Wes Craven got sent to diversity training after the first movie, and this time Drew Barrymore and her doomed bf are played by Jada Pinkett (Demon Knight) and Omar Epps (Dracula 2000), who get killed during the premiere of the movie Stab based on Cox’s character’s book about the events of part one. This sort of meta-spiral inevitably leads to the Cinderhella scenes in Detention.

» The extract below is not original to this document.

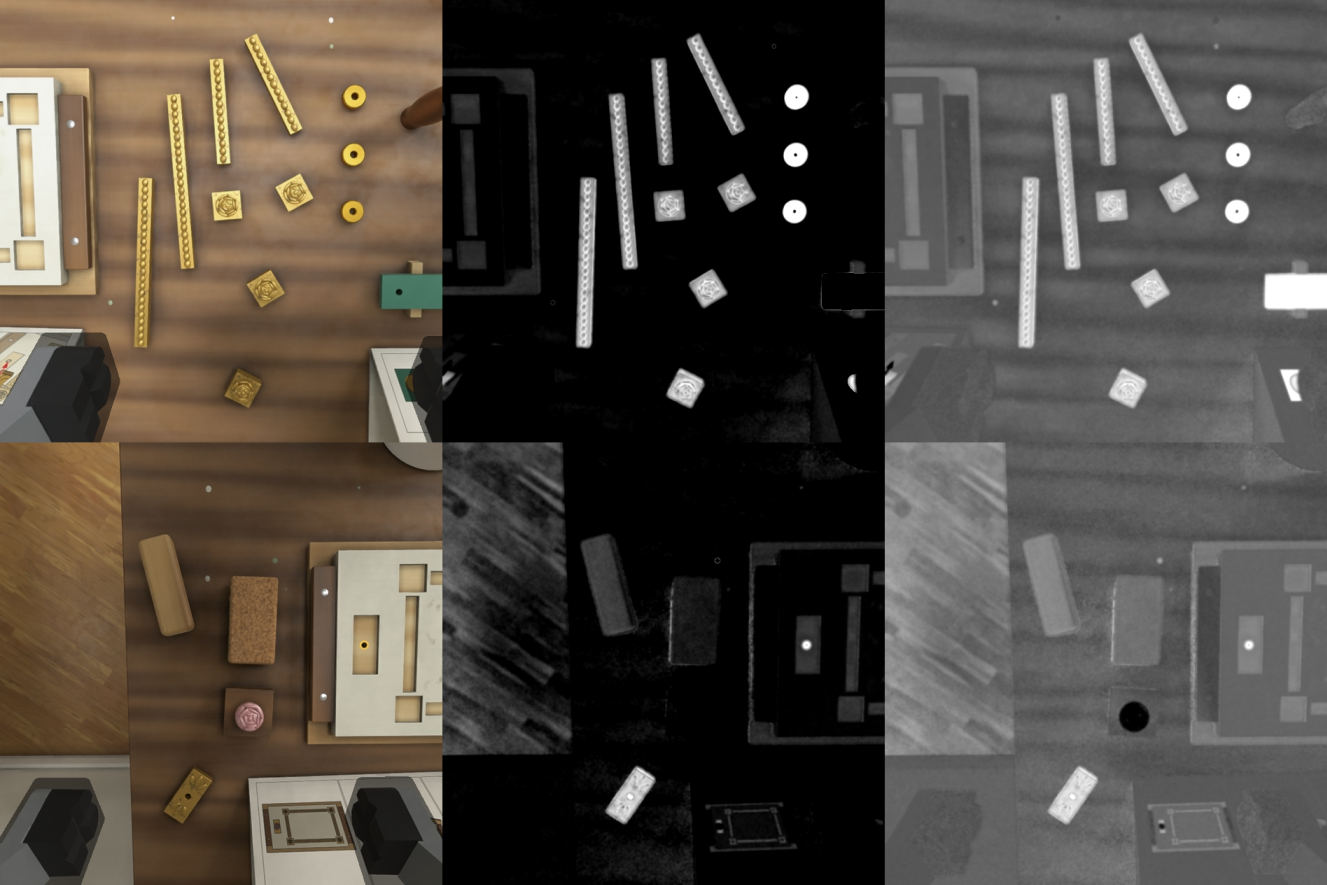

Neve is at college now, even more traumatized than she was in the last movie, with boyfriend Derek and roomie Hallie, who will both end up in Mission to Mars after failing to survive this movie. Also not surviving: Jamie Kennedy (this is for the best, he’s much less charming here than in part one) and sorority sister Buffy, who gets a big solo scene.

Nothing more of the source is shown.